Descubra como aplicar a BNCC da Computação na prática com jogos simples e interativos que desenvolvem o pensamento computacional.
Introdução
A BNCC da Computação marca uma nova etapa na educação brasileira, trazendo para o centro das práticas pedagógicas habilidades fundamentais para o século XXI. A partir de 2026, todas as escolas passam a incorporar oficialmente esses conteúdos, o que gera dúvidas, expectativas e, principalmente, desafios para professores que desejam inovar sem perder o vínculo com o cotidiano escolar.
Mas a boa notícia é que trabalhar computação não significa ensinar códigos complexos ou exigir conhecimentos técnicos avançados. Pelo contrário: a proposta da BNCC da Computação é ampliar o repertório pedagógico por meio de experiências significativas, lúdicas e acessíveis, especialmente com jogos simples e interativos que cabem tanto na sala de aula quanto em casa.
Neste artigo, vamos explorar como o pensamento computacional pode ser desenvolvido de maneira natural, usando jogos, desafios e recursos digitais e desplugados — sempre conectando teoria e prática para apoiar o professor em sua rotina.
O que é pensamento computacional na BNCC da Computação?
Dentro da BNCC da Computação, o pensamento computacional é um eixo estruturante que aparece desde a Educação Infantil. Ele envolve habilidades como:
- Identificar padrões;
- Criar sequências lógicas;
- Resolver problemas passo a passo;
- Testar estratégias e rever soluções.
Essas competências não são exclusivas da tecnologia. Elas estão presentes em brincadeiras, jogos de tabuleiro, histórias, construções e nas interações do dia a dia. A diferença está na intencionalidade pedagógica.
Jogos simples e interativos: aprendendo brincando
Jogos são ferramentas poderosas para desenvolver o pensamento computacional porque colocam o aluno no centro da ação. Veja algumas ideias práticas alinhadas à BNCC da Computação.
Jogos de sequência e estratégia
Atividades que exigem ordenar ações ajudam as crianças a compreender que tarefas seguem uma lógica. Jogos digitais da Playmove, por exemplo, permitem que o aluno:
- Planeje caminhos;
- Antecipe consequências;
- Ajuste estratégias.
Essas experiências reforçam noções de algoritmo sem necessidade de programação formal.
Desafios de padrões
Reconhecer padrões é uma habilidade essencial do pensamento computacional. Jogos que envolvem cores, formas, sons ou movimentos favorecem esse tipo de raciocínio, especialmente na Educação Infantil.
Com a mediação do professor, esses desafios podem ser ampliados com perguntas como:
- O que se repete?
- O que acontece se mudarmos a ordem?
Computação desplugada: quando menos é mais
A BNCC da Computação valoriza tanto as atividades digitais quanto as desplugadas. Em muitos contextos, os jogos sem tela também são eficazes para introduzir conceitos.
Exemplos práticos incluem:
- Desafios de percurso no chão da sala;
- Jogos de cartas com regras lógicas;
- Atividades corporais com sequência de comandos.
Essas propostas desenvolvem pensamento computacional, colaboração e linguagem oral — tudo ao mesmo tempo.
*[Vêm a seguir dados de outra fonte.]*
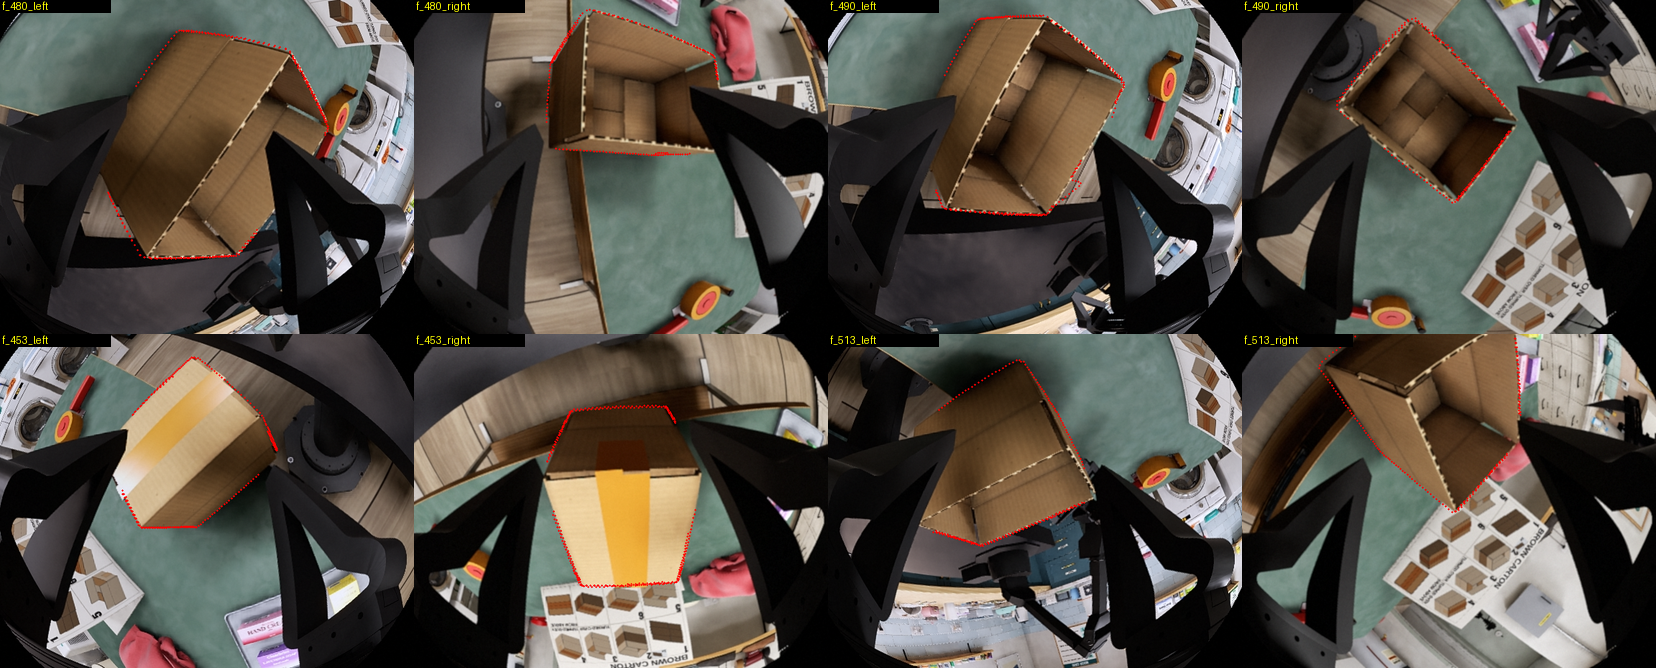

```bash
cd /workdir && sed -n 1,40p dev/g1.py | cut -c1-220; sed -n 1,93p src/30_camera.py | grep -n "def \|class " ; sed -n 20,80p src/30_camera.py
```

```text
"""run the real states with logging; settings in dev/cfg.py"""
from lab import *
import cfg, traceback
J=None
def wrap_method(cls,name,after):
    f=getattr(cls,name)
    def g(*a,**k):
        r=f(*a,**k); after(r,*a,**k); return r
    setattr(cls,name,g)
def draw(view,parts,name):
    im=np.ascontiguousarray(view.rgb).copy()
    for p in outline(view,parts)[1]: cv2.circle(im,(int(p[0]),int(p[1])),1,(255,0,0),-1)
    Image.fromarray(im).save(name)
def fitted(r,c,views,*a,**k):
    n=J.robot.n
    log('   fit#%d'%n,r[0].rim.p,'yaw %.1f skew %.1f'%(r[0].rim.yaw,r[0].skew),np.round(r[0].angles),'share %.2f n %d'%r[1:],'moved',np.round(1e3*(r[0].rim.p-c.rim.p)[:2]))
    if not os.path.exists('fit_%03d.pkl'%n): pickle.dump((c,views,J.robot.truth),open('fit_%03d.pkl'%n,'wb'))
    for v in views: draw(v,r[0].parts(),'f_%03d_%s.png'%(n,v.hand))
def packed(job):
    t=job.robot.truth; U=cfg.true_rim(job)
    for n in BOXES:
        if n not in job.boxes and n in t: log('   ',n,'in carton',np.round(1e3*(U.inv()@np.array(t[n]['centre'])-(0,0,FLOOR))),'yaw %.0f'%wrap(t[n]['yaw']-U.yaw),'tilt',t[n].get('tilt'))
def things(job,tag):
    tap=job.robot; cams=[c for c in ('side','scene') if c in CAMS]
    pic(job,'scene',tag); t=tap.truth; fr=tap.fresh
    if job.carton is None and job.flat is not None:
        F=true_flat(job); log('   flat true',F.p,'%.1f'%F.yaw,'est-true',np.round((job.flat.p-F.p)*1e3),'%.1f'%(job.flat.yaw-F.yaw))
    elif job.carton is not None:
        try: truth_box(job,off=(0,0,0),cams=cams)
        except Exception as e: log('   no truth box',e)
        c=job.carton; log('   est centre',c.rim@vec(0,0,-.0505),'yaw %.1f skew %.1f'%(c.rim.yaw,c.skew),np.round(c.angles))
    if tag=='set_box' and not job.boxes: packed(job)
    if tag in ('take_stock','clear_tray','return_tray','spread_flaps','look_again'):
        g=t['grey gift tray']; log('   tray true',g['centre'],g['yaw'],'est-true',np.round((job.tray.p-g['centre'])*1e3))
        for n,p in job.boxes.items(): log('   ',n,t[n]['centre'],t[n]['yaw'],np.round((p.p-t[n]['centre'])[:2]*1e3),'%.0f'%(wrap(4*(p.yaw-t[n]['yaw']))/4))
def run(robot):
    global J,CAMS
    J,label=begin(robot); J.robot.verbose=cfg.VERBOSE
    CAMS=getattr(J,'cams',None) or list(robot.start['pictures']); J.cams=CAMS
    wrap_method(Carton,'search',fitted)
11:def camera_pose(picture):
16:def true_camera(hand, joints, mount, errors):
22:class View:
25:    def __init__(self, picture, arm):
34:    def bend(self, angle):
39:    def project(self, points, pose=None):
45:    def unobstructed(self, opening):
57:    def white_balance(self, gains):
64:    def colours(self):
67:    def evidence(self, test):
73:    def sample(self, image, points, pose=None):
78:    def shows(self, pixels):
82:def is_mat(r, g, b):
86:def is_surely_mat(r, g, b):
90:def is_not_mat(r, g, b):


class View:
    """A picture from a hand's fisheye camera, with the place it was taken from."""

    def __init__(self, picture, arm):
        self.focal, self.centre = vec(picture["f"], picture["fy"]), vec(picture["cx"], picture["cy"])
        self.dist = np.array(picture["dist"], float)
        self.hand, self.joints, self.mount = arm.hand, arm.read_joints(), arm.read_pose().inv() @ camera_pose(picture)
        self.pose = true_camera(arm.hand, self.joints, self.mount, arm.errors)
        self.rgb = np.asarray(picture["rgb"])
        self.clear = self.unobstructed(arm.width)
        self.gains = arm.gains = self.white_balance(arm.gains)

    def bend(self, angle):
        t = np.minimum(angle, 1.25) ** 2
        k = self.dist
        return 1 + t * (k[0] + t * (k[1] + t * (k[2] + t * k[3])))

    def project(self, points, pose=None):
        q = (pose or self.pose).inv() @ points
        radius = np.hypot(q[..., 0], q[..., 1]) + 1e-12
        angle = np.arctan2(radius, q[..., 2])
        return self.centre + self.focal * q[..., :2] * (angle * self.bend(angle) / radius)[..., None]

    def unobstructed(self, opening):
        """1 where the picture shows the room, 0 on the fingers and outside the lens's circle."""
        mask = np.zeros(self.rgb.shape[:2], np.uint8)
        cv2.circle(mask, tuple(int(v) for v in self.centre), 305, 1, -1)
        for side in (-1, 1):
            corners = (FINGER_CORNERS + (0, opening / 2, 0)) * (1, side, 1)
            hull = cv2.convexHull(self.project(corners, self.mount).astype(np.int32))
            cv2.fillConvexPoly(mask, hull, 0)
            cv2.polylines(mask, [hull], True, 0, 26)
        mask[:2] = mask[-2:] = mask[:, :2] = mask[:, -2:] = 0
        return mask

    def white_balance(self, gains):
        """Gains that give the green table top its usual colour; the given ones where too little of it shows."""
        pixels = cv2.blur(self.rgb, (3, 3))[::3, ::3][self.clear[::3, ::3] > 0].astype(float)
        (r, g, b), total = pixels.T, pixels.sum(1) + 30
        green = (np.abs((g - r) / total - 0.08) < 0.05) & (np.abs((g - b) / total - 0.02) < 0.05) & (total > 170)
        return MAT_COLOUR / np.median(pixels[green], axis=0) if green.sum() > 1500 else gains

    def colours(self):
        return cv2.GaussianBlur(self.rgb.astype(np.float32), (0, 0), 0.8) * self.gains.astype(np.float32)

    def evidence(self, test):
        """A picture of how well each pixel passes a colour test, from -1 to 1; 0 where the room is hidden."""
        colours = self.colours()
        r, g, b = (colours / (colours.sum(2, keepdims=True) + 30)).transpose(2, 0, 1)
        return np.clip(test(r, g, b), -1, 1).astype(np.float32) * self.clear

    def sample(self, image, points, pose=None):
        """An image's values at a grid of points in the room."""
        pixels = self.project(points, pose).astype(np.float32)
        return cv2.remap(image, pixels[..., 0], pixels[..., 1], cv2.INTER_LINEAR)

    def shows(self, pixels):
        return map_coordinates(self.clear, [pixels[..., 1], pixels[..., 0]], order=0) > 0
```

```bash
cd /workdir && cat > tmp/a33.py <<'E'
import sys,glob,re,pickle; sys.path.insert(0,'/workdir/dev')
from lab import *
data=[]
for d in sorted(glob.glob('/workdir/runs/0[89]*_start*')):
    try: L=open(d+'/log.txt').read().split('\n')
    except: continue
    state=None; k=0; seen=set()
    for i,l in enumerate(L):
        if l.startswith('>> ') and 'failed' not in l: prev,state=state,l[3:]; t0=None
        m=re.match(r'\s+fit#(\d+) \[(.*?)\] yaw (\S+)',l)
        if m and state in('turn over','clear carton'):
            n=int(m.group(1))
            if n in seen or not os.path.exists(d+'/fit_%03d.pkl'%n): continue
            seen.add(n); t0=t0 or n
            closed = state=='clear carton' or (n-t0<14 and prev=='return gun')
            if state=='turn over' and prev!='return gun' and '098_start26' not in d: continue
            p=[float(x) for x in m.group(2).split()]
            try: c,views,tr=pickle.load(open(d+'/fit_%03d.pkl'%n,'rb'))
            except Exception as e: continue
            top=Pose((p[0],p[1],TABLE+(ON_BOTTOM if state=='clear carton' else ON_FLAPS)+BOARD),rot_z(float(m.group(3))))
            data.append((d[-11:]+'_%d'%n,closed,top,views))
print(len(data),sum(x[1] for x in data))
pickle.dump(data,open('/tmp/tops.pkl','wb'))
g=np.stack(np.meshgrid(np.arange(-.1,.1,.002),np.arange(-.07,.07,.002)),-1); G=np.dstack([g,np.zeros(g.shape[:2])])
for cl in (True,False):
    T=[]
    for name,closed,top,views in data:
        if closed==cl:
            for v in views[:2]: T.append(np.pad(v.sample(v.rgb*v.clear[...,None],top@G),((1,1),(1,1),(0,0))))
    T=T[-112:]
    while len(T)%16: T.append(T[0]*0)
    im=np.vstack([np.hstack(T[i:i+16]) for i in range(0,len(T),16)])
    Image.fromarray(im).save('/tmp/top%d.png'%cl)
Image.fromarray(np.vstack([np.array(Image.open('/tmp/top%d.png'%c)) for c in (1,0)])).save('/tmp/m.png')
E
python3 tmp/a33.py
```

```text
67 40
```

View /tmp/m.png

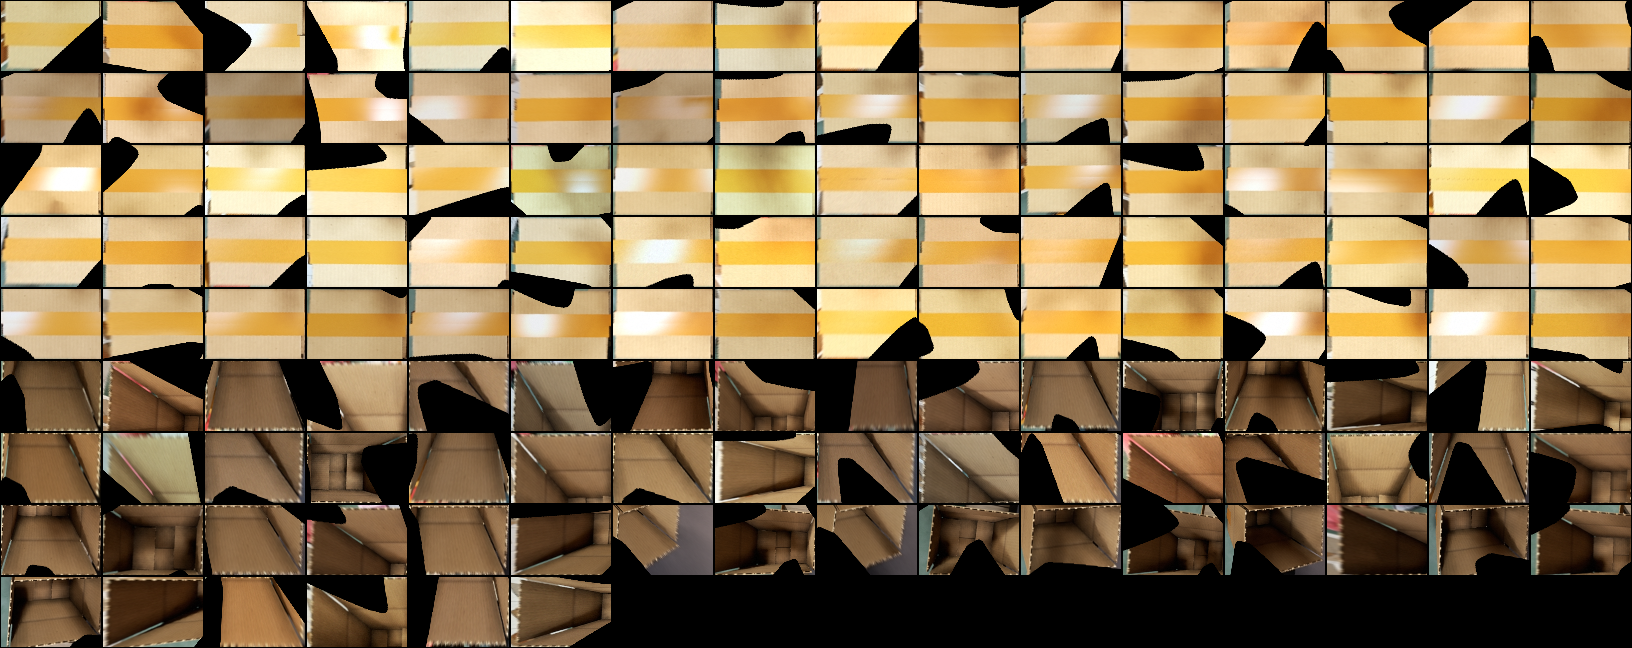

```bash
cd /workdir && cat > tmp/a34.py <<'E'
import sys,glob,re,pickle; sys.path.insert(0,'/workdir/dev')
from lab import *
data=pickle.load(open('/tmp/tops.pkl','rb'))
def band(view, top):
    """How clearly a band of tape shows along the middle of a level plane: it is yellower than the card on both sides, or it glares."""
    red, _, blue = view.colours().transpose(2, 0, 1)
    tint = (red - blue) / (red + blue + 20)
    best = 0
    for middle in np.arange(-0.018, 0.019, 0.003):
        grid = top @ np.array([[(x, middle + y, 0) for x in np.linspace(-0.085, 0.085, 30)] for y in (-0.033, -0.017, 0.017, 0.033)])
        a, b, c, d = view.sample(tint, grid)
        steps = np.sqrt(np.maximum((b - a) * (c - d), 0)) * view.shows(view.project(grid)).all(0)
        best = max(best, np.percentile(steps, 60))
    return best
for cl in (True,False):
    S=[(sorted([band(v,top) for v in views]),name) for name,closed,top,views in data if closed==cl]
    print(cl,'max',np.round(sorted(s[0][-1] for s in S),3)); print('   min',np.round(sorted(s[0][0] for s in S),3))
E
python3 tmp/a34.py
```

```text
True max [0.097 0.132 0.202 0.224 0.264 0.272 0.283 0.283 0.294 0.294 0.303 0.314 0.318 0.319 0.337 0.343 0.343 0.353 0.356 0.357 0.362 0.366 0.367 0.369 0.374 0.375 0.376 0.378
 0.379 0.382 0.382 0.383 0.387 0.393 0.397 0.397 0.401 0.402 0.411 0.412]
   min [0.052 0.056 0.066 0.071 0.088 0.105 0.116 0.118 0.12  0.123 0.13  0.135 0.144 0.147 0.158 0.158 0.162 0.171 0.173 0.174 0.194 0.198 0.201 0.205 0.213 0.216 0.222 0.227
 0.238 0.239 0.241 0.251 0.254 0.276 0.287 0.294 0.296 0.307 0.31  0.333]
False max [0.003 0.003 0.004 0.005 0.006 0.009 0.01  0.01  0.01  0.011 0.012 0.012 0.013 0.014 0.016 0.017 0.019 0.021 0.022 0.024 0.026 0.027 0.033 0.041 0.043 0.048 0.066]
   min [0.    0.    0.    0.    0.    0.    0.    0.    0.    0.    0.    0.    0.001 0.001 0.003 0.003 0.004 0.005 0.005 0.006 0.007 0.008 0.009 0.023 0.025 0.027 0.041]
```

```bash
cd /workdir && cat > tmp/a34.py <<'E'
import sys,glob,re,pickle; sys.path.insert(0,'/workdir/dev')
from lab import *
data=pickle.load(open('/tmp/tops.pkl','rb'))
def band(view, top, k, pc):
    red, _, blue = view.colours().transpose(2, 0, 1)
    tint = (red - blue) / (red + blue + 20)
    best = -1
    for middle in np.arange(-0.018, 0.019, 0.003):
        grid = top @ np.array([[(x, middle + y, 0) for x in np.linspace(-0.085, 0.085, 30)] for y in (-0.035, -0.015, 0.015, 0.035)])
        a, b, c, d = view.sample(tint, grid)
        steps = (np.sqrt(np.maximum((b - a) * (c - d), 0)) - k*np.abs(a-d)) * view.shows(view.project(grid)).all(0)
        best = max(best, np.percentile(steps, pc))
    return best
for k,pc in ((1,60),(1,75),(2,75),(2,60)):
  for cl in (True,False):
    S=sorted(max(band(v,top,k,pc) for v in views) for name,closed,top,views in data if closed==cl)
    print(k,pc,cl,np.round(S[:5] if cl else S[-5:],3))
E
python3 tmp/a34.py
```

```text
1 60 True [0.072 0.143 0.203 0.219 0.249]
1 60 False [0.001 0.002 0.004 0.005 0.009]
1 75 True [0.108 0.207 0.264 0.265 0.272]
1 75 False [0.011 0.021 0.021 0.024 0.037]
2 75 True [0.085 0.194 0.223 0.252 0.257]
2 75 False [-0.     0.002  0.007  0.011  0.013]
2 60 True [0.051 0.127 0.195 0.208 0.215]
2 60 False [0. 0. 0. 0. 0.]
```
Tecnologia com propósito: o papel dos jogos digitais
Quando falamos em computação plugada, o foco não deve ser apenas o uso da tecnologia, mas como ela é utilizada. Recursos como a PlayTable oferecem ambientes seguros, intuitivos e colaborativos, nos quais o professor pode conduzir atividades alinhadas à BNCC da Computação.
Os jogos digitais permitem:
- Visualização imediata de resultados
- Aprendizagem colaborativa
- Adaptação ao ritmo de cada aluno
Além disso, fortalecem a autonomia e a tomada de decisão.
Integração com a prática pedagógica
O diferencial está na integração. Jogos simples e interativos não substituem o professor — eles ampliam sua atuação. Ao planejar atividades com foco na BNCC da Computação, vale refletir:
- Qual habilidade quero desenvolver?
- Qual jogo ou dinâmica favorece esse objetivo?
- Como vou mediar a experiência?
Essa clareza transforma o jogo em aprendizado real.
Conclusão
A BNCC da Computação não é um obstáculo, mas uma oportunidade de reinventar práticas pedagógicas de forma mais significativa. Jogos simples e interativos, sejam digitais ou desplugados, tornam o pensamento computacional acessível, envolvente e alinhado à realidade da escola.
Ao integrar esses recursos com intencionalidade, o professor prepara seus alunos para resolver problemas, pensar de forma lógica e atuar com autonomia — habilidades essenciais para o presente e o futuro. E talvez a maior reflexão seja: como transformar o ato de brincar em uma poderosa experiência de aprendizagem?